This is a Guest Post by AK of Fallible
AK has been an analyst at long/short equity investment firms, global macro funds, and corporate economics departments. He co-founded Macro Ops and is the host of Fallible.

Jack Schwager reveals how Paul Tudor Jones (PTJ) learned risk management. As you’ll see, it was a tough process!

I love classic stories like this. They serve as reminders that the Market Wizard legends started out just like us! They screwed up the same way, had the same emotions, and everything.

Now there are a few lessons we can pull from PTJ’s story. And they all have to do with risk management.

First, you’ve got to realize that no one knows anything about markets! Not even the pros. Look at PTJ. He was so certain of the bottom. And his certainty backfired because he ATE it hard. The best traders assume they are always wrong and plan accordingly. They OBSESS with the downside.
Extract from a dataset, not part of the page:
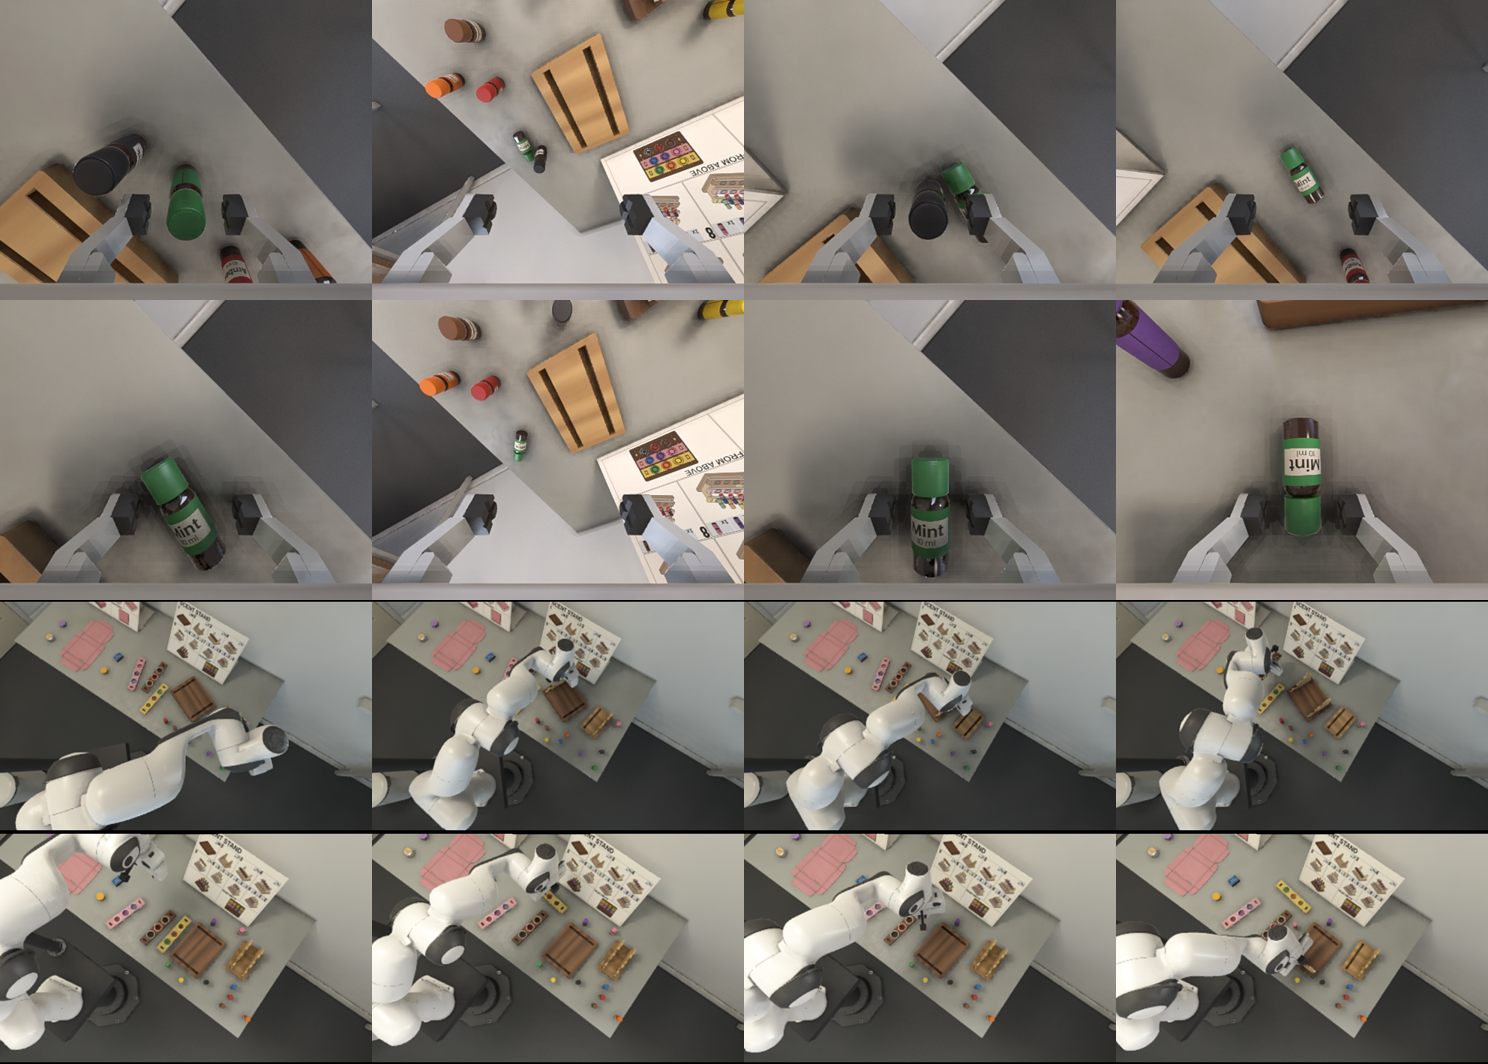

That’s what investing is. As an investor, your actual job is being a risk manager. It’s always looking out for the downside. Investing is all about defense. It’s about trying hard to not lose money. If you do that, the upside will take care of itself.

In this story PTJ got too cocky and sized up on his bottom call. And because his position was too big, he ended up losing all his gains for that year. That’s something you need to avoid in markets — believing your own BS. Don’t drink your own Kool Aid and start thinking you’re really smart and make calls without any risk control.

In this case the emotions PTJ felt were actually helpful. Because of that pain, he always remembered from that day on how important risk management was.

To learn more, make sure you watch the video above!

And as always, stay Fallible out there investors!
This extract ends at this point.